Posted by admin on December 8, 2009 – 1:31 pm
This morning I woke up and I put on the following: long underwear, jeans, wind pants, thermal base layer, fleece jacket, cycing jacket, reflective vest, gloves, wool socks, balaclava, helmet. I dusted off my bike and made my commute in 17 degree weather. With wind chill, this is similar to riding straight through the frozen gates of hell. A perverse part of me really enjoyed the ride. Overcoming physical challenges makes a person sharp. This morning’s ride has turned me into a Ginsu.
I would like to thank everyone who voted for Tribe Hair Studio on Citysearch.com. For 2009 we won for best blowout and hair extensions. We were runner up for best salon, best haircut, and best highlights. I would also like to thank all of my clients who have taken the time to write reviews for me on Citysearch and Yelp. Your positive comments have helped bring me enough new business that I will continue to call Portland my new home.
A few weeks back Tribe Hair Studio hosted a promotional marketing event we called “blowout/go out.” Several new clients came into Tribe on a Saturday night for complimentary blowouts and champagne. From there, we unleashed them into downtown armed with a fist full of business cards. I styled the beautiful brunette in the photo below.

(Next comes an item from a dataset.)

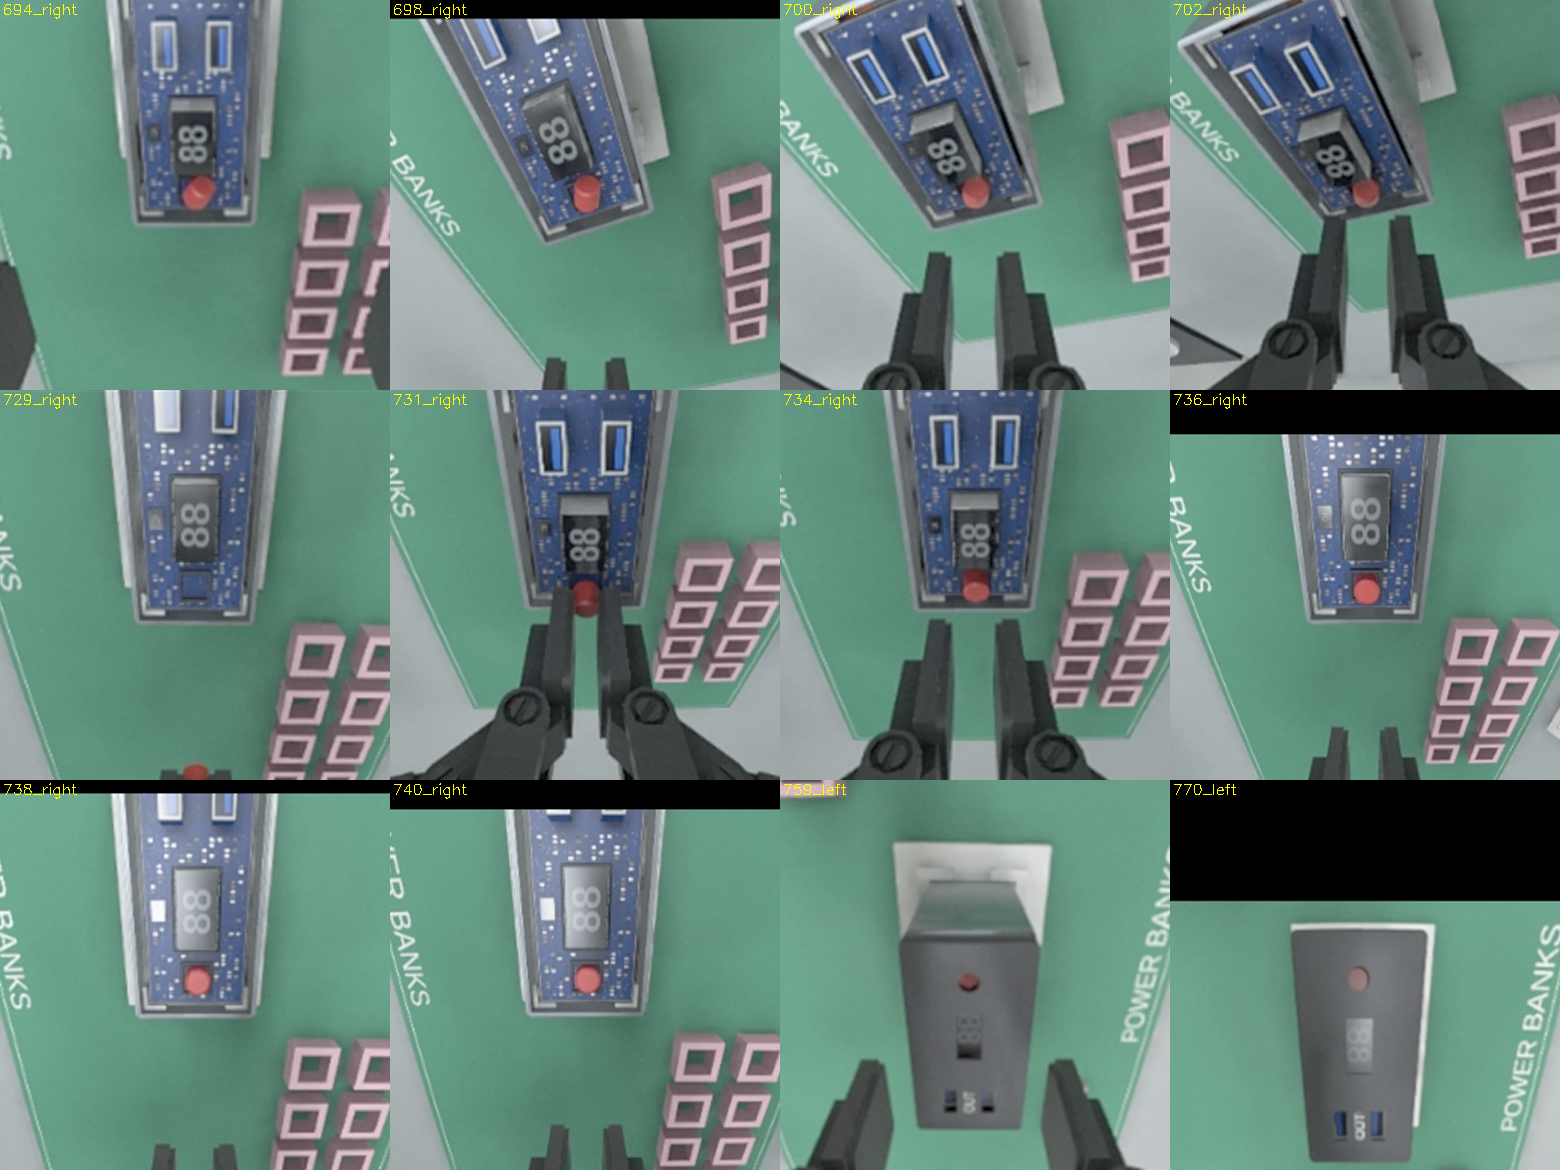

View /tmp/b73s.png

This Winter, I have also been doing several Keratin hair treatments. This process totally eliminates frizz for three months. If you would like to experience three months of wash and go hair, please contact me for a Keratin consultation. You can see the before and after shot on my latest client (below). She came to me with a virgin head of frizzy hair. I gave her a soft natural highlighted blonde color. I then gave her a Keratin treatment. She was thrilled with the transformation. After washing her hair for the first time she will be left with a soft wave.
Have a Merry Christmas. If you find that the stress of all the shopping and planning starts to get too much, I would encorage you to stop, take a deep breath, and check out this nice photo (below) of Milo sitting on skinny Santa’s lap. There you go……nice……I bet you feel better already.